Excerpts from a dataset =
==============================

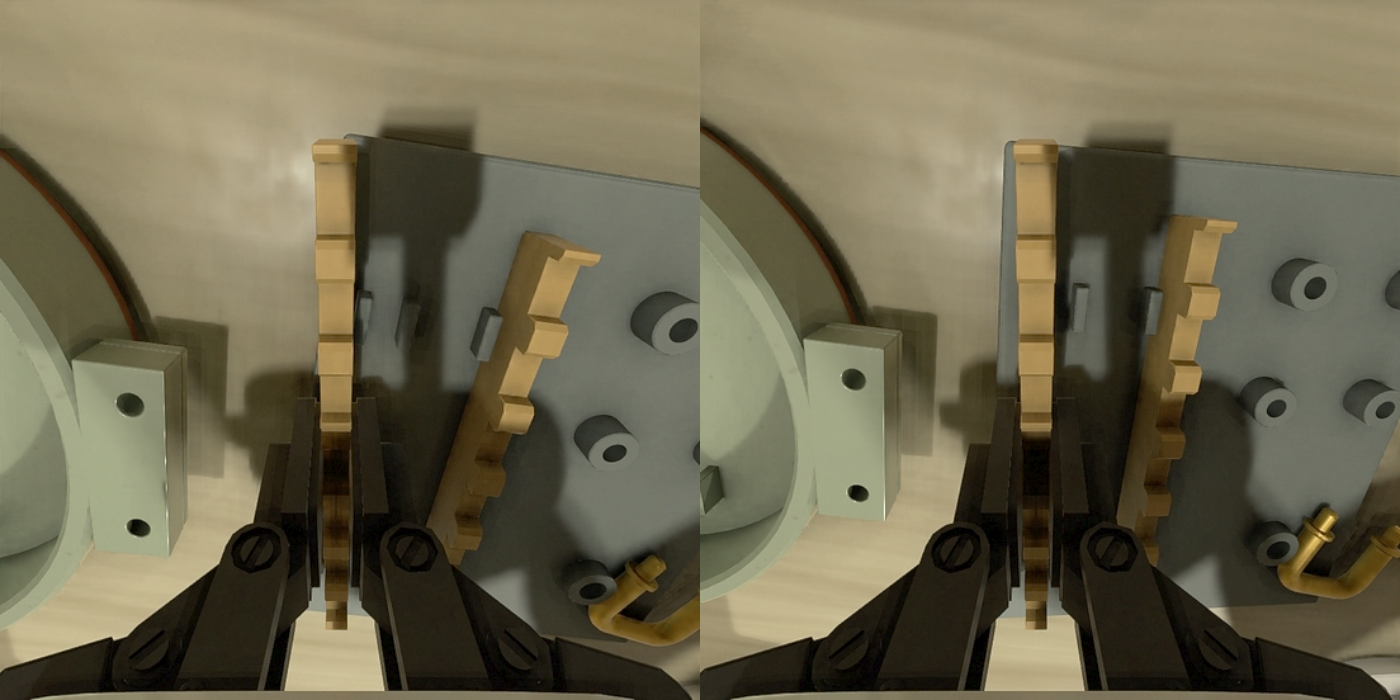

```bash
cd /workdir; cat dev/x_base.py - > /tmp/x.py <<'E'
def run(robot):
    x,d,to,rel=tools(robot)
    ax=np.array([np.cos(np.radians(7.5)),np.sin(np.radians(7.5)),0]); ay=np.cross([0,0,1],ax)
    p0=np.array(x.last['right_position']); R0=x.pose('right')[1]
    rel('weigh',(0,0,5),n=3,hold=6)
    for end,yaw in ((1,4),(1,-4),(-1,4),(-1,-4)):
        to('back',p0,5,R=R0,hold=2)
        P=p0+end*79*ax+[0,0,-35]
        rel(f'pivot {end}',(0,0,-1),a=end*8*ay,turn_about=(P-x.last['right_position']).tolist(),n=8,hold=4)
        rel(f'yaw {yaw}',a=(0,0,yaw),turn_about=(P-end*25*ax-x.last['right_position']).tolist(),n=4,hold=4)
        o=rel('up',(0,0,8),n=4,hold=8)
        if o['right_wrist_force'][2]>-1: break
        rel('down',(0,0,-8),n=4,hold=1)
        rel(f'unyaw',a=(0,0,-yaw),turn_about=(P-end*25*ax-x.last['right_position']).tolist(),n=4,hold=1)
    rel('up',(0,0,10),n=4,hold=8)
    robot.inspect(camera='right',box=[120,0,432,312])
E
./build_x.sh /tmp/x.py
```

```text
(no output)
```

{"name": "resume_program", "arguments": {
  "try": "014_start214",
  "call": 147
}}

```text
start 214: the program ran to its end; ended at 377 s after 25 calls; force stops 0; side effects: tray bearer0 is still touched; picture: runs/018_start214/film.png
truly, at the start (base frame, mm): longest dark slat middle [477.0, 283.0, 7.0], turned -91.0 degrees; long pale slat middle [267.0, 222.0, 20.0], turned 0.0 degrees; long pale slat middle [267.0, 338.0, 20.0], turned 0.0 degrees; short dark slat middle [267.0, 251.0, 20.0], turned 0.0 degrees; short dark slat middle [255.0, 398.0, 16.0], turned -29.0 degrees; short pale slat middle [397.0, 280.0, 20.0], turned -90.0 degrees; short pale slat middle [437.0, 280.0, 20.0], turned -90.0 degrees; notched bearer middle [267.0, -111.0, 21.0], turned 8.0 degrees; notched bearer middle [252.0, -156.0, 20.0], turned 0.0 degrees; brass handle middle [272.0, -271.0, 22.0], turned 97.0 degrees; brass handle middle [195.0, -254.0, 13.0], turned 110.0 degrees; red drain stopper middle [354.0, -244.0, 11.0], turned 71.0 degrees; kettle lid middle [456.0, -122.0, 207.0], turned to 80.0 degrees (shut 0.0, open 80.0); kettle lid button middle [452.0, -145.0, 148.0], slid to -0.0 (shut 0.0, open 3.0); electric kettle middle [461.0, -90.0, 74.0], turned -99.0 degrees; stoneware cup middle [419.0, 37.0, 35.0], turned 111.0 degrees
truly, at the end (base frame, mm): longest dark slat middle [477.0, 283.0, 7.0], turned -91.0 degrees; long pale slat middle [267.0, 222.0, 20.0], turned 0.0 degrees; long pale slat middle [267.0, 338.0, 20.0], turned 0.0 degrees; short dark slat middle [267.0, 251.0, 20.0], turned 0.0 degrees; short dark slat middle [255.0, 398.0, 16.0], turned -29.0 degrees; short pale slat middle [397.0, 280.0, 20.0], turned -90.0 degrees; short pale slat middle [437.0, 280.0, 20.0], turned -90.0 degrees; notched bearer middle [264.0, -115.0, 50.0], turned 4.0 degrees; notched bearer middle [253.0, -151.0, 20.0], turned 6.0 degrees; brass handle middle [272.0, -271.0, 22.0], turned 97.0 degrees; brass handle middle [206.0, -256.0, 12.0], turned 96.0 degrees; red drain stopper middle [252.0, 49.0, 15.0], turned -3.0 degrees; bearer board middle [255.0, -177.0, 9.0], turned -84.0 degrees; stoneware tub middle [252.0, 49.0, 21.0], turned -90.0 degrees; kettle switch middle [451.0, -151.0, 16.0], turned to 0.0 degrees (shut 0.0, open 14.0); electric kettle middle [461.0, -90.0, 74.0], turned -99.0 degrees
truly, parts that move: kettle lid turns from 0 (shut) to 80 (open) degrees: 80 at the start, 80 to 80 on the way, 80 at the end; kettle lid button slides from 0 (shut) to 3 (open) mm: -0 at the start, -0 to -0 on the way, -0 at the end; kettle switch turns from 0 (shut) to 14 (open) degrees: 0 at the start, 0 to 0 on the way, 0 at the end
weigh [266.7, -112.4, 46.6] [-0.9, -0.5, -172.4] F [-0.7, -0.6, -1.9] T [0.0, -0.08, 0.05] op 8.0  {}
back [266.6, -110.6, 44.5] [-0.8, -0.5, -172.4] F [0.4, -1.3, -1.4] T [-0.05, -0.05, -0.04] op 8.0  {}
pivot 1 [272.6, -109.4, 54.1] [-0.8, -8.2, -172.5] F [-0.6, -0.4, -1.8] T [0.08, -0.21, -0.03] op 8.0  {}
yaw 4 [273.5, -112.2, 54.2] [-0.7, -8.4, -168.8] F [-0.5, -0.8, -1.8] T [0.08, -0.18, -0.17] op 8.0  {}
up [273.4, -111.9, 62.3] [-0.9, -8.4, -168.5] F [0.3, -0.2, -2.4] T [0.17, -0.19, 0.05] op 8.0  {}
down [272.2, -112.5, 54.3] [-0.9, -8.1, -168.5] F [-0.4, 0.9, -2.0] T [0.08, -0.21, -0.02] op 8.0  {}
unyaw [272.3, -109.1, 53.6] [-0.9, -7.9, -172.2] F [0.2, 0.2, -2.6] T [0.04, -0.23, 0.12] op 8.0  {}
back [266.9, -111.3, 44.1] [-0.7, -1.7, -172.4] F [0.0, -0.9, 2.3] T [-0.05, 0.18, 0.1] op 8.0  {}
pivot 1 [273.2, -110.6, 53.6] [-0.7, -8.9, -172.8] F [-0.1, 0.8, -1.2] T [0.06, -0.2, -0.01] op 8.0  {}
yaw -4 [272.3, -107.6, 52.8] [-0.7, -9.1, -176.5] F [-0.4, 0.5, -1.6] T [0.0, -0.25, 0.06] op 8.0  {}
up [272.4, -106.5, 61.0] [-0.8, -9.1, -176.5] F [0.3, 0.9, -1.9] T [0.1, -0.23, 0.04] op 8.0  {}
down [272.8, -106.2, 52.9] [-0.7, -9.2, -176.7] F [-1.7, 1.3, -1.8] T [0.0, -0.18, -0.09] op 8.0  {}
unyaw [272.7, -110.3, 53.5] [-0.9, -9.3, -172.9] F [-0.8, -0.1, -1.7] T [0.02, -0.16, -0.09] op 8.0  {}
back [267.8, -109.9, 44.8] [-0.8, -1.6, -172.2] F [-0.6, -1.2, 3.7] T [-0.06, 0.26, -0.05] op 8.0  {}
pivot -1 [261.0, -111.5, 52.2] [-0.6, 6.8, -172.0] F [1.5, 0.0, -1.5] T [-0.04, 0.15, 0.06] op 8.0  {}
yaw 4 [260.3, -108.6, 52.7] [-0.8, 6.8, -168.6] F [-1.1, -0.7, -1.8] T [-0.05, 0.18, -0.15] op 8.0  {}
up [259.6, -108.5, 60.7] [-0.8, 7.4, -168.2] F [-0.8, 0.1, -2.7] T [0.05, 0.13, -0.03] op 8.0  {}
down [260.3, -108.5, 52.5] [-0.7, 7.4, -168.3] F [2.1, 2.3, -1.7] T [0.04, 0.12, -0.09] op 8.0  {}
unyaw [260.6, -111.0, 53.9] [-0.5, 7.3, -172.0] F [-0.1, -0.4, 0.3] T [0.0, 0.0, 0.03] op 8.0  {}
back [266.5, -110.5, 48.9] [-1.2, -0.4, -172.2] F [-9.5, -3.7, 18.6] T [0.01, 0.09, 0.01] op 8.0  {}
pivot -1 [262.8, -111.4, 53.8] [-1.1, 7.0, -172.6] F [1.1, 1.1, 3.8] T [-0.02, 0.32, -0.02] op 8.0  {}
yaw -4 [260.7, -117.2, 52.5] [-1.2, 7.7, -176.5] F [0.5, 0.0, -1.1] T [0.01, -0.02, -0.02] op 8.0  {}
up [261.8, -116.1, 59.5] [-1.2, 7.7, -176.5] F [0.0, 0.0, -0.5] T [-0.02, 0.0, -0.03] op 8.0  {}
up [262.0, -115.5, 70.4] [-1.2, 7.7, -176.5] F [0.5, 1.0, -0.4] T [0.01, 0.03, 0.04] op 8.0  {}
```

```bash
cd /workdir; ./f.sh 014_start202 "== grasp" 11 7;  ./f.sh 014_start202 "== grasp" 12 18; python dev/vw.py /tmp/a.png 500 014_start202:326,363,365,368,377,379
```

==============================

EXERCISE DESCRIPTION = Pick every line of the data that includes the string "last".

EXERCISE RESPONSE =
    p0=np.array(x.last['right_position']); R0=x.pose('right')[1]
        rel(f'pivot {end}',(0,0,-1),a=end*8*ay,turn_about=(P-x.last['right_position']).tolist(),n=8,hold=4)
        rel(f'yaw {yaw}',a=(0,0,yaw),turn_about=(P-end*25*ax-x.last['right_position']).tolist(),n=4,hold=4)
        rel(f'unyaw',a=(0,0,-yaw),turn_about=(P-end*25*ax-x.last['right_position']).tolist(),n=4,hold=1)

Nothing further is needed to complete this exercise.